Wenn Mensa-Geschirr fehlt, wird es teurer

An der Leuphana verschwindet regelmäßig Geschirr aus der Mensa. Teller oder Besteck mitzunehmen, um Geld zu sparen, wirkt zunächst harmlos. Doch was Einzelne im Kleinen sparen, kann für alle teuer werden. Oder ist der „Geschirrklau“ nur ein Vorurteil?

Erst kürzlich bekam die Universität Mainz viel Aufmerksamkeit: Zeitweise mussten Pommes vom Speiseplan gestrichen werden, weil zu viele Schälchen aus der Mensa verschwunden waren, wie Der Spiegel berichtete. Zudem fehlten innerhalb von vier Wochen 450 von 500 neu bestellten Kuchentellern. Der hohe Verlust an Mensa-Inventar ist dabei kein Einzelfall. An der Technischen Universität Braunschweig wurden innerhalb weniger Wochen rund 80 Designerstühle entwendet – und auch an der Leuphana ist verschwundenes Geschirr kein unbekanntes Problem.

„In der Mensa Lüneburg müssen wir zu Beginn des Semesters regelmäßig Besteck, Teller und kleine Schalen nachbestellen. Dieses Phänomen beobachten wir schon seit Jahren“, sagt Sophie Goes, stellvertretende Pressesprecherin des Studierendenwerks OstNiedersachsen. Die Nachkäufe lägen jährlich zwischen 1.500 und 2.500 Euro. Darin enthalten sei allerdings nicht nur gestohlenes Geschirr, sondern auch das, was im Küchen- und Mensabetrieb zu Bruch gehe.

Fehlendes Geschirr macht Studieren teurer

Was zunächst harmlos wirkt, kann teuer werden. Wenn Teller, Besteck oder Schalen fehlen, muss das Studierendenwerk regelmäßig nachkaufen. In Mainz argumentierte das Studierendenwerk, dass Diebstahl die Preise und Semesterbeiträge in die Höhe treibe. Auch an der Leuphana hat fehlendes Geschirr finanzielle Folgen.

Die Finanzierung des Studierendenwerks wird überwiegend von den Studierenden selbst getragen – durch Mensaumsätze, Wohnheimmieten und Semesterbeiträge. Daraus werden neben dem Mensabetrieb auch Kinderbetreuung, psychologische Beratung und kulturelle Angebote finanziert.
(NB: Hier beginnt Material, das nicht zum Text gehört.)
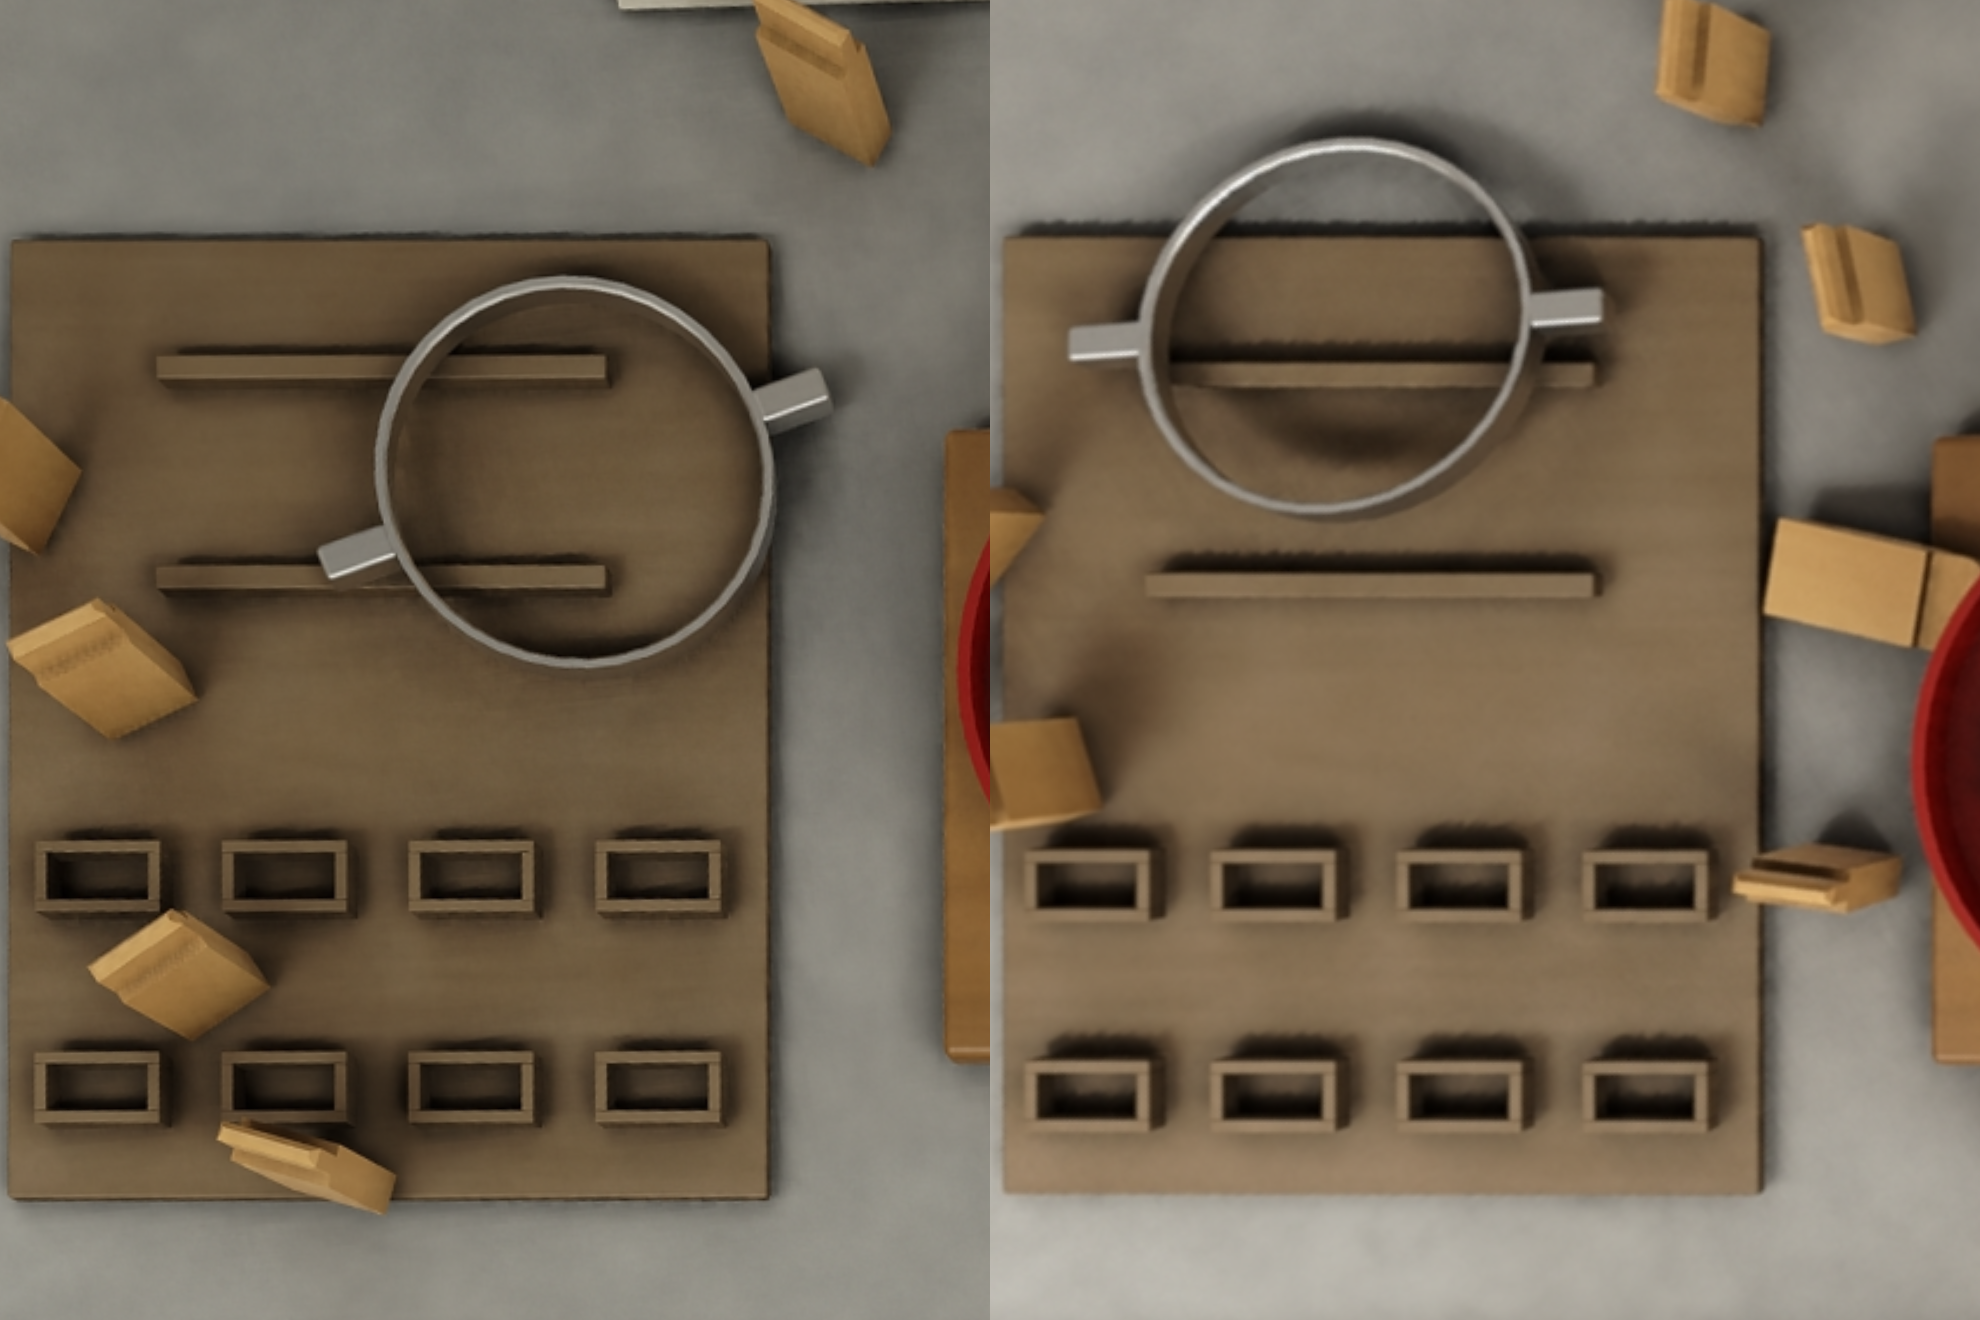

Die Landeszuschüsse sind in den vergangenen Jahren gesunken und machen nur noch rund sieben Prozent der Mittel aus. „Wenn wir mehr Geschirr kaufen müssen, zahlen das am Ende die Studierenden – über höhere Preise, höhere Beiträge oder Einschränkungen im Angebot. Mensagäste, die Geschirr mitnehmen, schaden allen Studierenden“, so Goes.

Wohin verschwindet das Geschirr?

„Häufig werden Tassen und Teller auf den Campus mitgenommen und landen später in Teeküchen oder Wohnheimzimmern“, vermutet Goes. Gespräche mit Studierenden bestätigen diese Einschätzung teilweise. Viele geben an, noch nie Geschirr oder Besteck mitgenommen zu haben. Andere berichten von Zeitdruck: „Man hat zwischen den Seminaren oft nur eine halbe Stunde. Wenn die Schlange lang ist, nimmt man das Essen mit – und manchmal bleibt das Besteck dann einfach in der Brotdose“, erzählt eine Studentin.

Doch auch finanzielle Gründe spielen für manche eine Rolle. „Geklaut habe ich nichts, aber ich war kurz davor, weil meine Mitbewohnerinnen beide zeitgleich ausgezogen sind und zu diesem Zeitpunkt auch noch der Semesterbeitrag um etwa 60 Euro erhöht wurde“, sagt eine andere Studentin. Später stellte sich jedoch heraus, dass Teller und Besteck gar nicht von ihnen stammten und vermutlich schon vor ihrer Zeit aus der Mensa verschwunden waren. Am Ende habe sie kein Geschirr mitgenommen – der Gedanke sei aber da gewesen.

Individuelles Fehlverhalten oder Ausdruck finanzieller Belastung?

Auch das Studierendenwerk bestätigt, dass viele Studierende finanziell stark belastet sind. Dennoch, so Goes, lasse sich gebrauchtes Geschirr günstig kaufen – Diebstahl löse keine Probleme, sondern schaffe neue. Um gegenzusteuern, organisiert das Studierendenwerk regelmäßig Rückrufaktionen. So findet manches Geschirr, das eher „ausgeliehen“ als gestohlen wurde, den Weg zurück – besonders aus Teeküchen auf dem Campus.